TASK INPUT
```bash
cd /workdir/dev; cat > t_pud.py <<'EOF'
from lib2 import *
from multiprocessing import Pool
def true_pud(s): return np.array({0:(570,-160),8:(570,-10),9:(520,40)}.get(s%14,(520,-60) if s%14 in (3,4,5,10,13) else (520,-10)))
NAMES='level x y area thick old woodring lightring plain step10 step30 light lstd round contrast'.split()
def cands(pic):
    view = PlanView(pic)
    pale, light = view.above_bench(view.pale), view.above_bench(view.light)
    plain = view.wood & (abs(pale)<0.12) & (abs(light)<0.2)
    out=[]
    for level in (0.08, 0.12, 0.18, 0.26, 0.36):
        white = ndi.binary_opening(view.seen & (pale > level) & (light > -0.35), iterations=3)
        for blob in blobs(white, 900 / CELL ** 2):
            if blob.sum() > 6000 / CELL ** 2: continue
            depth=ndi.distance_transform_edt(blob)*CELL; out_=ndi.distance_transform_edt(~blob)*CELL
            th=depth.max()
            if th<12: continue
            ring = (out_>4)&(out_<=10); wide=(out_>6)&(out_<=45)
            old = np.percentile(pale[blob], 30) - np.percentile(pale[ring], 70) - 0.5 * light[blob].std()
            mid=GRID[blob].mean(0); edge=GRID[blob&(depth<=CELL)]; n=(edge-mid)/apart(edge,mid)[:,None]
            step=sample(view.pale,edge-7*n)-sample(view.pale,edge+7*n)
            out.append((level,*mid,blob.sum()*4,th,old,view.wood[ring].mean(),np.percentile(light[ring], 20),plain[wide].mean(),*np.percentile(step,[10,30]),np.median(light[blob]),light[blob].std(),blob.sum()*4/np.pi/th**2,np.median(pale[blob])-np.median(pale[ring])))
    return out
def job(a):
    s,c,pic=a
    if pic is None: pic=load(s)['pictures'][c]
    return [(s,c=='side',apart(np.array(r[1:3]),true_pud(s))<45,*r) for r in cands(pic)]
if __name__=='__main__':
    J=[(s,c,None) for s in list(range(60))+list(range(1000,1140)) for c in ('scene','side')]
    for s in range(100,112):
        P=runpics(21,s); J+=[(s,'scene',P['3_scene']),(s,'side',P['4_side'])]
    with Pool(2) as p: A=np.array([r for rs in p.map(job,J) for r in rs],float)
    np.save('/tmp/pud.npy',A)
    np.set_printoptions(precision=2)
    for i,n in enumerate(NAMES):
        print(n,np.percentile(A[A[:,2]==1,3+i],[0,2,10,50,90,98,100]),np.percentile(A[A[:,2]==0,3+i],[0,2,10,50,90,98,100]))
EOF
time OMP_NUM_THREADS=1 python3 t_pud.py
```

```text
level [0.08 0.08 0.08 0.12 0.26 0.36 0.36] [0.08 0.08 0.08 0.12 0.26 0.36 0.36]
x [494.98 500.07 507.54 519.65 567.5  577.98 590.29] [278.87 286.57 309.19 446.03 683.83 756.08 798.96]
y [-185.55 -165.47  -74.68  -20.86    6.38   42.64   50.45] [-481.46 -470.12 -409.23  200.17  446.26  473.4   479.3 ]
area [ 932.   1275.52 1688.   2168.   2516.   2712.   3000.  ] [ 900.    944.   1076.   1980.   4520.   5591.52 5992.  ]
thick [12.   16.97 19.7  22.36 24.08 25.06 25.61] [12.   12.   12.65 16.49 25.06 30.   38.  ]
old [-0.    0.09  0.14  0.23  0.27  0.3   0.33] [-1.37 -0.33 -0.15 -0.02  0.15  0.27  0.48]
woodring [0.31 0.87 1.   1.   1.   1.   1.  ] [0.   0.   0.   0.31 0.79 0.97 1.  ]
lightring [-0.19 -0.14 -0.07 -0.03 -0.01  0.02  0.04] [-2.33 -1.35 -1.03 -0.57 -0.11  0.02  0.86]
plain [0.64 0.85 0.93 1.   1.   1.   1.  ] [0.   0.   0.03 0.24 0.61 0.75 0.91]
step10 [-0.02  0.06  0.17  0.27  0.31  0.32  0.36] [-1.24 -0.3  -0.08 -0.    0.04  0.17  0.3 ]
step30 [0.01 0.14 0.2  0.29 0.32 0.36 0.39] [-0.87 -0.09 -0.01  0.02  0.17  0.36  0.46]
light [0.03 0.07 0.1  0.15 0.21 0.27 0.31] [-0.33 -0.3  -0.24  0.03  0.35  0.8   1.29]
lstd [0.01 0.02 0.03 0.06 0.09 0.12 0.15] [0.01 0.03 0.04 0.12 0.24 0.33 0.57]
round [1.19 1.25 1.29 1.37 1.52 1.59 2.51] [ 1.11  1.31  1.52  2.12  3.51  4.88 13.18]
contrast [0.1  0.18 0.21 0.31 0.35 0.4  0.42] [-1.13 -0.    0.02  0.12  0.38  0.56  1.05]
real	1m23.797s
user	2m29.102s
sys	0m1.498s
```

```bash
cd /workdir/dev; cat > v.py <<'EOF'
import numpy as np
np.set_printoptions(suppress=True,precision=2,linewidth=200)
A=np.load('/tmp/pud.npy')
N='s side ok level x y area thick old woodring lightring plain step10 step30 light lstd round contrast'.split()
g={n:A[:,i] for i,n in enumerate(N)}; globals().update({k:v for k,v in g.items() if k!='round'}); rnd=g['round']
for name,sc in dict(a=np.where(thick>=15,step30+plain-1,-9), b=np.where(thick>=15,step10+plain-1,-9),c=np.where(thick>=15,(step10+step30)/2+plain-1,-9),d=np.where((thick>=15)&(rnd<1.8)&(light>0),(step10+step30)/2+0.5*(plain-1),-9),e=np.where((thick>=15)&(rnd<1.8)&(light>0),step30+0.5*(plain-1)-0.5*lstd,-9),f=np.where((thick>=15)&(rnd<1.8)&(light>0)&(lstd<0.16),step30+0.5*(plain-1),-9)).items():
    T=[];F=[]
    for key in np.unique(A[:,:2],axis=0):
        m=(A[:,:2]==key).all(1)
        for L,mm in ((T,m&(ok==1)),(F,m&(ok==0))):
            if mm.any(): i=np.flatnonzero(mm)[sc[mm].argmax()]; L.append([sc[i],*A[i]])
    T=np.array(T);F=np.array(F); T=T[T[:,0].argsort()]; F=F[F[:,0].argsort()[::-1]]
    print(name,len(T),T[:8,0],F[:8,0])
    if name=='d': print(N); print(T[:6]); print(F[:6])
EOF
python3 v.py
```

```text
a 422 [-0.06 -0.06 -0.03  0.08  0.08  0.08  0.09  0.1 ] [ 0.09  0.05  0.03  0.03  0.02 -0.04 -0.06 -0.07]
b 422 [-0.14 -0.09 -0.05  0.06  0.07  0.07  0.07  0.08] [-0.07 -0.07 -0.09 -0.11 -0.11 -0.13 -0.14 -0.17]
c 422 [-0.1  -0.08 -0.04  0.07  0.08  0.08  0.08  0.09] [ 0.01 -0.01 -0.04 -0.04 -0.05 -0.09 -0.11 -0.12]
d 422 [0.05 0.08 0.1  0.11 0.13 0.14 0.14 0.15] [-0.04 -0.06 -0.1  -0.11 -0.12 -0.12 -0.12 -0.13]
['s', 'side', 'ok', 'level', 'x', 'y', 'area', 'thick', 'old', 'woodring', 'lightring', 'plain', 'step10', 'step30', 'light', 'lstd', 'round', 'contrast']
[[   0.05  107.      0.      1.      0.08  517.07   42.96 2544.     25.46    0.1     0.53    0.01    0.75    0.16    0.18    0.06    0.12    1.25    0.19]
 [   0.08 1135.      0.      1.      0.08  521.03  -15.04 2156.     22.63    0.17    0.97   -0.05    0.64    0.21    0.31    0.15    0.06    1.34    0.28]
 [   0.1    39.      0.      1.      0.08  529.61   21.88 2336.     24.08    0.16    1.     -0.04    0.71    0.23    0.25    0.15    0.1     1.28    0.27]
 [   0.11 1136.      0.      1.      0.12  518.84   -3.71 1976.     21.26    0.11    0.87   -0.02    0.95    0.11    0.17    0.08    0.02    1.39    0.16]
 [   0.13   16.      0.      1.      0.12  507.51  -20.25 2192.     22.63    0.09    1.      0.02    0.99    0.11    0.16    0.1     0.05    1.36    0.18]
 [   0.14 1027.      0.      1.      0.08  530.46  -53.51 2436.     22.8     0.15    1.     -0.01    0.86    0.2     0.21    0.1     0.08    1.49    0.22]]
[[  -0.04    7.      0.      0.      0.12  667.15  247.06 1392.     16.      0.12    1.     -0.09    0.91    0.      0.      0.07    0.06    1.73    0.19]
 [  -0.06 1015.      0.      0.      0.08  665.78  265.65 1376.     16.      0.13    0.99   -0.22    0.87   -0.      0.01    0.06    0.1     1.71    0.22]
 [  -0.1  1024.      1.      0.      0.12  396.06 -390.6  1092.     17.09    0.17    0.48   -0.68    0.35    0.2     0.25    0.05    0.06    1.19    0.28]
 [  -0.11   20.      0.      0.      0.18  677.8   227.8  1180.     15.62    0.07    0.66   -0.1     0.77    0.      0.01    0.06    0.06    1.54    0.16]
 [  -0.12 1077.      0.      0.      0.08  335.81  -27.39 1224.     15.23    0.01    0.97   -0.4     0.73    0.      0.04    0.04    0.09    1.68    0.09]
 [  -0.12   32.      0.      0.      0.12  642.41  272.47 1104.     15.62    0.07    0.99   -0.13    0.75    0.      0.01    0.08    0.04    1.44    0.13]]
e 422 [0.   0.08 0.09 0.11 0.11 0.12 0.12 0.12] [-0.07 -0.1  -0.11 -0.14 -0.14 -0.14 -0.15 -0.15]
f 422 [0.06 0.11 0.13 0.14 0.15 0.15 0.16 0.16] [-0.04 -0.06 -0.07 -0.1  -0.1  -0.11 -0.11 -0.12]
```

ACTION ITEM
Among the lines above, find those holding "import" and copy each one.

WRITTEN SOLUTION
from lib2 import *
from multiprocessing import Pool
import numpy as np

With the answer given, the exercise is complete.